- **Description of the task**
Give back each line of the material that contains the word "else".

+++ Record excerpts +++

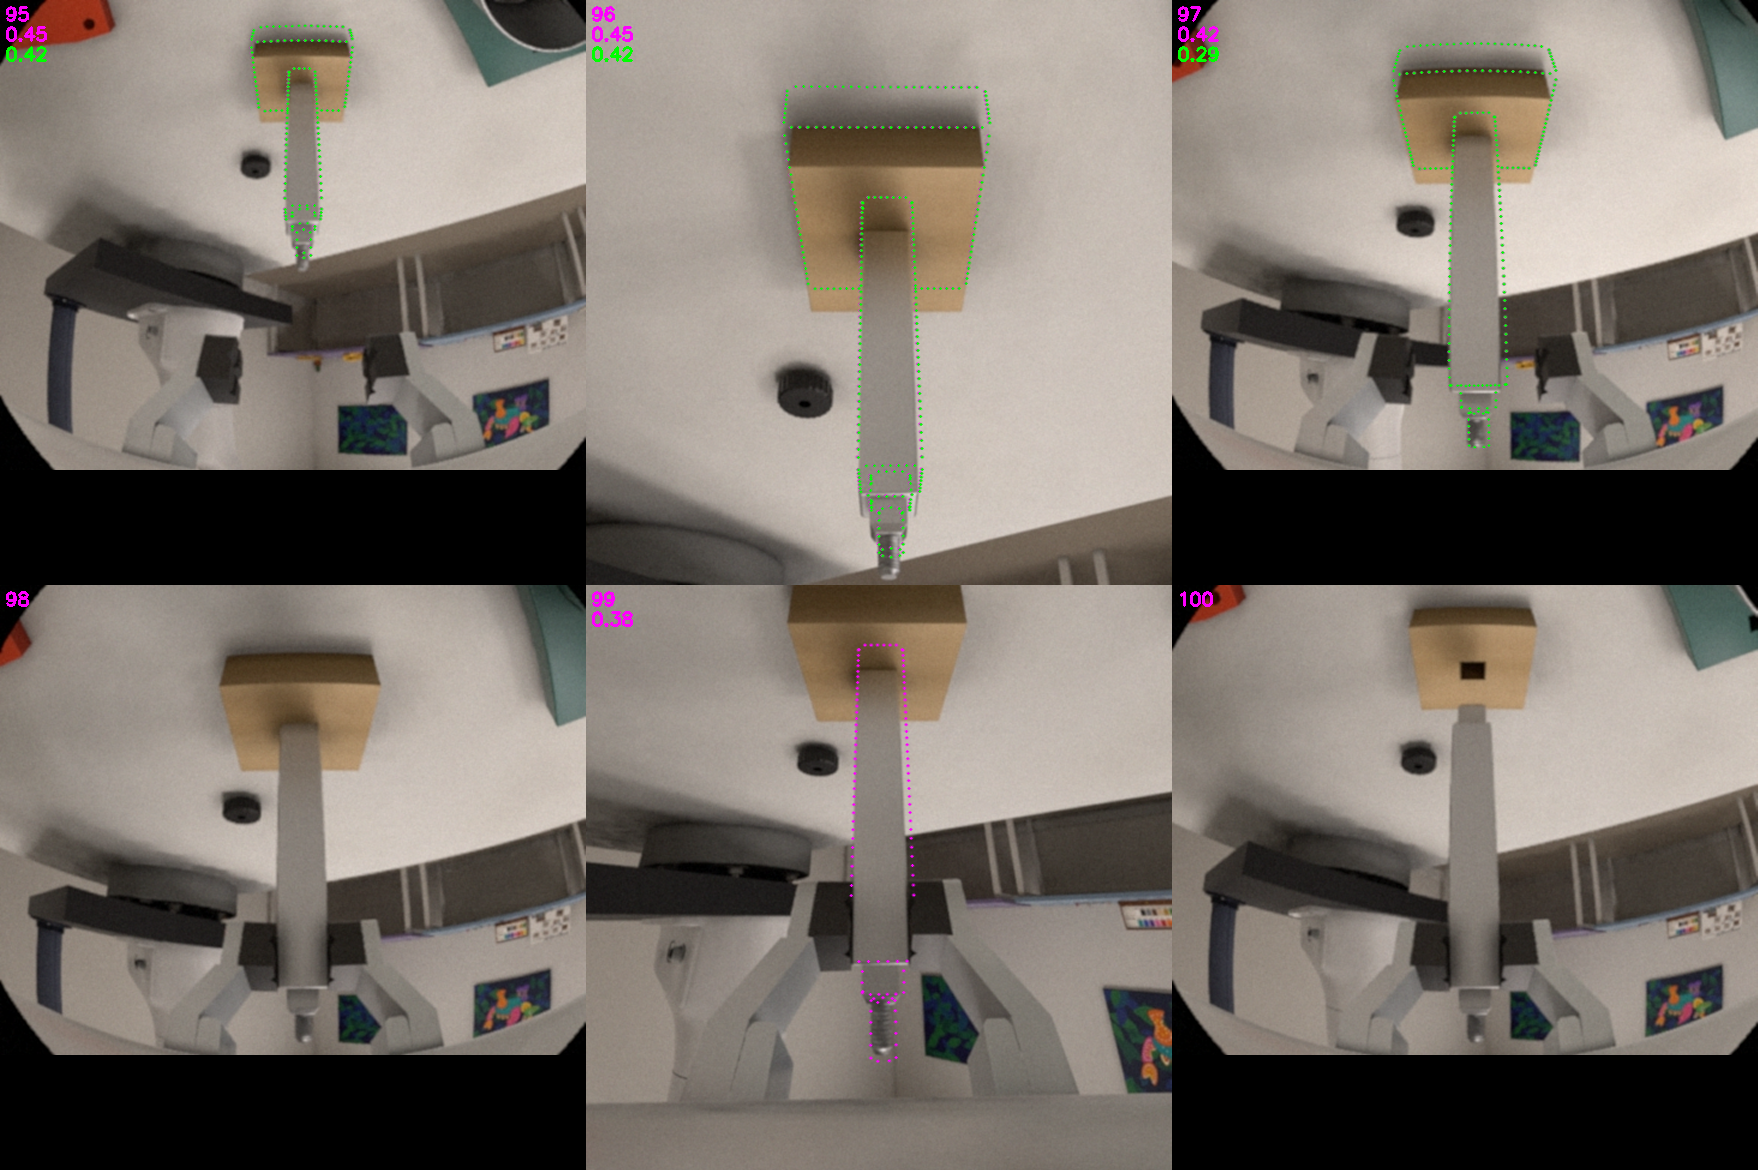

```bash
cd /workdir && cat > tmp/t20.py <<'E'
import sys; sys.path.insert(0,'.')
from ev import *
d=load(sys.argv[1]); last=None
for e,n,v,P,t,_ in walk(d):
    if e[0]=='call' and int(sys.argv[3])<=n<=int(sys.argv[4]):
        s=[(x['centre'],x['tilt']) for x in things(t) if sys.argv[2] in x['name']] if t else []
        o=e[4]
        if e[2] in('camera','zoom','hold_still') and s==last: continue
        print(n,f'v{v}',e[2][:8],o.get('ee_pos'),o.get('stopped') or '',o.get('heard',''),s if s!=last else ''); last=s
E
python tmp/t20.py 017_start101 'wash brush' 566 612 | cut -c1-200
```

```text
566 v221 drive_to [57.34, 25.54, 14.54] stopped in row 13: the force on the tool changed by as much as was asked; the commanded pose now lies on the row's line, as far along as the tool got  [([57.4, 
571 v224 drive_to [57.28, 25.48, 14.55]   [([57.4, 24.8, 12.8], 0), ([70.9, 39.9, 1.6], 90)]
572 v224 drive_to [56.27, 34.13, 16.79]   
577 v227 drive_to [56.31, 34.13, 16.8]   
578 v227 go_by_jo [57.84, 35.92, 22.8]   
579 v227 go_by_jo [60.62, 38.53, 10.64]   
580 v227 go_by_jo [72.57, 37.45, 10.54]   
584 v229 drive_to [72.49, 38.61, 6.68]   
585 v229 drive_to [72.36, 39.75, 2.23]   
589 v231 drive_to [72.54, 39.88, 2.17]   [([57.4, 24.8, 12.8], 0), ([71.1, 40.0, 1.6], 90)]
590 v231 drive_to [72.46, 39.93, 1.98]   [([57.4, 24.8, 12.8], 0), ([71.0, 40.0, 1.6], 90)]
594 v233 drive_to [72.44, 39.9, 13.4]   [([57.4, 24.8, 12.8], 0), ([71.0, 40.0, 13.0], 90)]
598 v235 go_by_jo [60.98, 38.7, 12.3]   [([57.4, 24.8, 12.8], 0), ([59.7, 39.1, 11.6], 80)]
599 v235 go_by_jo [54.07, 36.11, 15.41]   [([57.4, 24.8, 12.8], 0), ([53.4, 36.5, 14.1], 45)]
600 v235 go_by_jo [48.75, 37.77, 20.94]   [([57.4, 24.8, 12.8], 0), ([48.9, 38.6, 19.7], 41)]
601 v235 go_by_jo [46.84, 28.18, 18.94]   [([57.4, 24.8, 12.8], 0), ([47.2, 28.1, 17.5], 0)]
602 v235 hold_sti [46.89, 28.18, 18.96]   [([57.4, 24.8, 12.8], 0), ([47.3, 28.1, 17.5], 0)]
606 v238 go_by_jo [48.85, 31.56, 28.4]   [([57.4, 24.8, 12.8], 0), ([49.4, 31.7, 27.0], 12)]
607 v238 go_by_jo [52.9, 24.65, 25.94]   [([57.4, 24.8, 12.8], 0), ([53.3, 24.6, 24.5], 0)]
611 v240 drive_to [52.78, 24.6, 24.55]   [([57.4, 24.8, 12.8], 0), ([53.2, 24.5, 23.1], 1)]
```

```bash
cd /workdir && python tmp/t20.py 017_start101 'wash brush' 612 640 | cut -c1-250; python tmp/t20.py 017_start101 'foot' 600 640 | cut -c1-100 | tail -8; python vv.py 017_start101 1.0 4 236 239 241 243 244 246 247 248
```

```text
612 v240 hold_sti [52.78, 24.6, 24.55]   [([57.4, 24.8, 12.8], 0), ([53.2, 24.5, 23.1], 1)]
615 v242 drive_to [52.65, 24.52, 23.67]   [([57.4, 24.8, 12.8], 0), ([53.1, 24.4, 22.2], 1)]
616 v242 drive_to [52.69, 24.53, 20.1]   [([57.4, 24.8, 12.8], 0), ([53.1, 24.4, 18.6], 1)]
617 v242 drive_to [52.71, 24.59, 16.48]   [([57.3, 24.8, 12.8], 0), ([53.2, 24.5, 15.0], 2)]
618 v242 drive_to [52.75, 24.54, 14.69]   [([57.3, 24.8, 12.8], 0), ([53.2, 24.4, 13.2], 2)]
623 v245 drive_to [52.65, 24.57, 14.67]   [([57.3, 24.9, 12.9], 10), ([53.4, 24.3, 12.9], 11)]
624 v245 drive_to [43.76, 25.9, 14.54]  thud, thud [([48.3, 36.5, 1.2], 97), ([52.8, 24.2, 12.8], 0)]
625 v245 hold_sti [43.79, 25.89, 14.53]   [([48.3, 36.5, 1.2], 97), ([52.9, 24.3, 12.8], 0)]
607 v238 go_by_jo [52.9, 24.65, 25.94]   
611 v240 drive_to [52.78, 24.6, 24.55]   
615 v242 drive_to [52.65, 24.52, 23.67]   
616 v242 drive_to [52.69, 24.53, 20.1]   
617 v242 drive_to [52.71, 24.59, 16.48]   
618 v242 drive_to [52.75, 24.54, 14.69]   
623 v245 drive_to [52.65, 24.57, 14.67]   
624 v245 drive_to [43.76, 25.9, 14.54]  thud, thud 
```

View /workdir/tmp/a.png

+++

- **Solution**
        s=[(x['centre'],x['tilt']) for x in things(t) if sys.argv[2] in x['name']] if t else []
        print(n,f'v{v}',e[2][:8],o.get('ee_pos'),o.get('stopped') or '',o.get('heard',''),s if s!=last else ''); last=s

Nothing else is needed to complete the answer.